Dyeing with basic dye
Basic dyes are invariably applied on acrylics. It has some advantages over other dyeing methods, viz. (i) all deep shades can be developed with greater ease, (ii) shades are brighter and (iii) fastness properties are excellent when special cationic dyes are used. Maximum dye uptake is governed by number of acid groups in fibre though a small amount of dye is also held by dissolution process. Efficient dyeing of acrylic in yarn, package as well as hank form is also carried out extensively 

Troubleshoots in dyeing
Structure of PAN starts and completes opening at 80°C and 85°C, respectively. Below 80°C, no such dyeing or diffusion of basic dye occurs except some surface deposition whereas beyond 80°C due to fast opening of fibre structure dye molecules rush towards fibre, react where it is adsorbed, block passage for migration of other dye molecules causing unlevelled dyeing. To produce levelled shades, either slow heating of bath in this range is preferred for controlled opening as well as diffusion of dye (non-retarder method) or retarding agents are used to get levelled dyeing (retarder method); related problems are that while non-retarder method lengthens time of dyeing the retarder method shortens dyeing time but adds to cost of dyeing.

Practical application
In retarder as well as non-retarder methods, dye is first pasted with CH3COOH (0.5 g/l) and dissolved by adding boiling water. It is the dyeing temperature and concentration of retarder those decides maximum dye uptake but not the pH; change in pH only causes change in colour.

Non-retarder method
In non-retarder method, the bath is heated up in a controlled manner to cope up with opening of the fibre structure. Dyeing is started at 40°C, quickly raised to 70°C beyond which, rise in temperature is restricted to 1°C/min up to 85°C, raised to 95°C rapidly with further dyeing for 1–2 hours followed by soaping and washing (Figure 1); a better control over temperature, as shown in Figure 2, produces best levelled shades.

Retarder method
In cationic retarder method, the bath is set at pH 4.5 with CH3COOH, retarder (2%) is added at 60°C, PAN is treated in this bath for 10 min followed by addition of basic dye and dyeing is carried out in this bath at 95°C for 1–2 hours.
In anionic retarder method, a bath is set at 60°C with retarder (0.5–2%), non-ionic dispersing agent (2–3%) and CH3COOH in combination with CH3COONa to get a pH around 4.5. PAN is treated in this bath for some time followed by addition of dye.

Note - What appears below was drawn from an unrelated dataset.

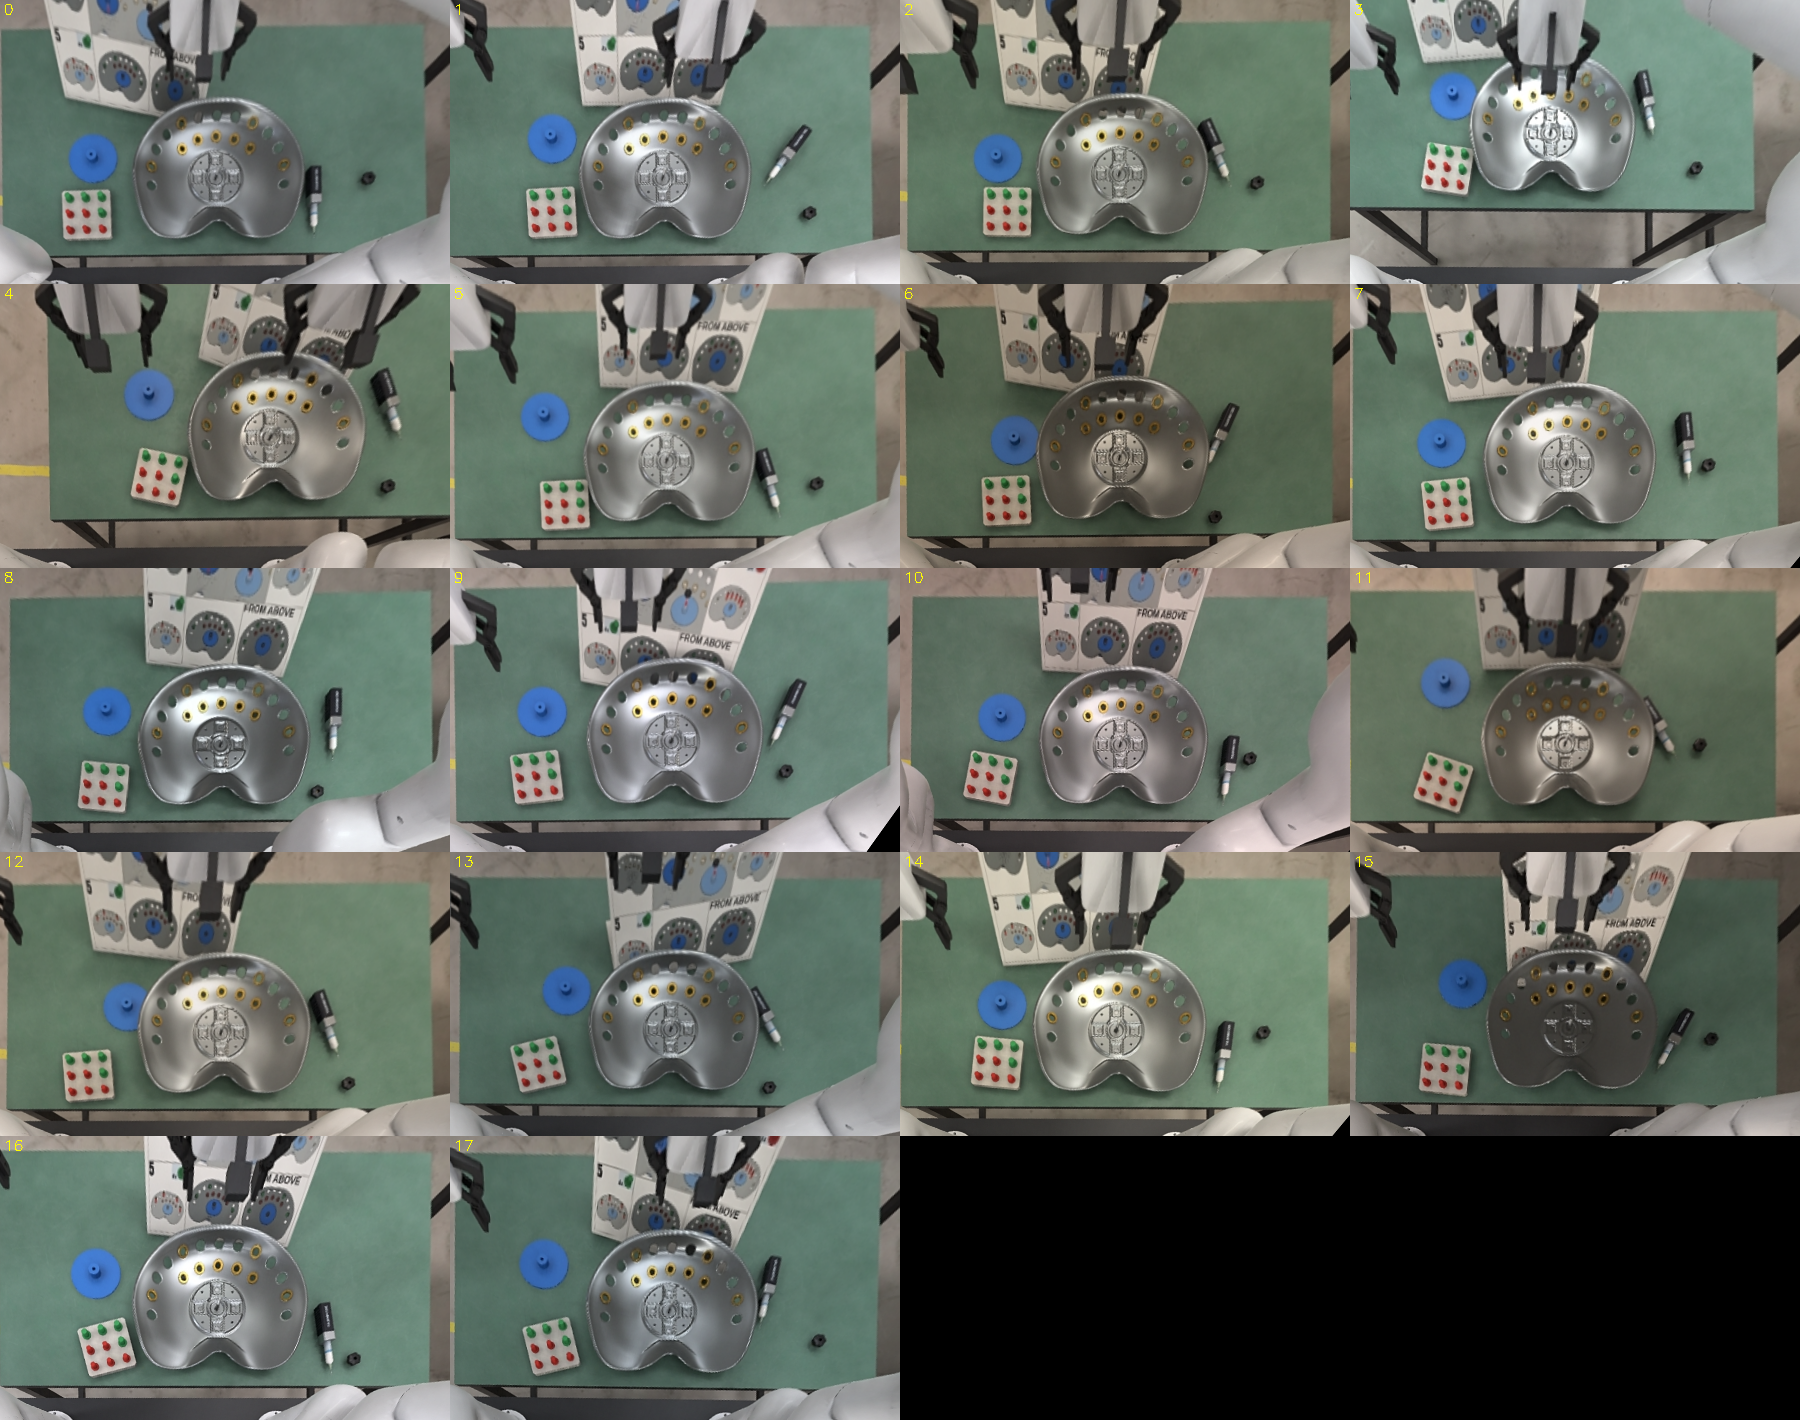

Bath is heated up to 85°C at a faster rate, then
slowly to boil for steady acceptance of complex and dyeing is further carried out for 1-2 hours followed by soaping and washing. This method has a unique feature that, as not the dye but the complex positively takes part in dyeing, rate of dyeing with any basic dye is somewhat same.
Polymeric retarders, due to bigger in size, are absorbed on surface and cannot diffuse inside; presence of multiple cationic charges on these retarders increase their affinity for PAN many-folds–resulting a better controlled process with levelled shade at even lesser concentration (0.1–0.2%).Basic dye possesses limited tendency to migrate throughout acrylic below 95°C. Absorption is slow up to 80°C but above 90°C rate of absorption increases suddenly and in spite of taking all precautions to control rate of dyeing, uneven dyeing is invariably obtained in case of medium and pale shades due to problem of migration. According to BASF, sources of unevenness in dyeing PAN may be better demonstrated as (i) yarn differences, i.e., faults in PAN yarn in manufacturing stage, which cannot be rectified, (ii) temperature difference at different points of bath (it is 30°C between bottom and top of the machine used) which causes bottom part to be dyed 30 times faster necessitating thermostatic control with maximum agitation (constant temperature method) and (iii) difference in dye concentration, i.e., at the time of addition top part gets maximum dye while bottom part receives less dye necessitating pumping of dye solution at multiple points with efficient circulation system.

Retarder and its types
Retarders are colourless chemicals and slow down rate of dyeing. Cationic retarders are smaller in structure possessing cation similar to that on dye but its mobility is faster than that of dye. Anionic retarders possess negative electrical charge. Polymeric retarders are polyquaternary ammonium compounds with high molecular weight of 1000–2000 compared to that of conventional cationic retarders 300–500 and carry multi-positive charges on structure. All retarders, irrespective of their electrical nature, reduce strike rate of dye to ensure level dyeing.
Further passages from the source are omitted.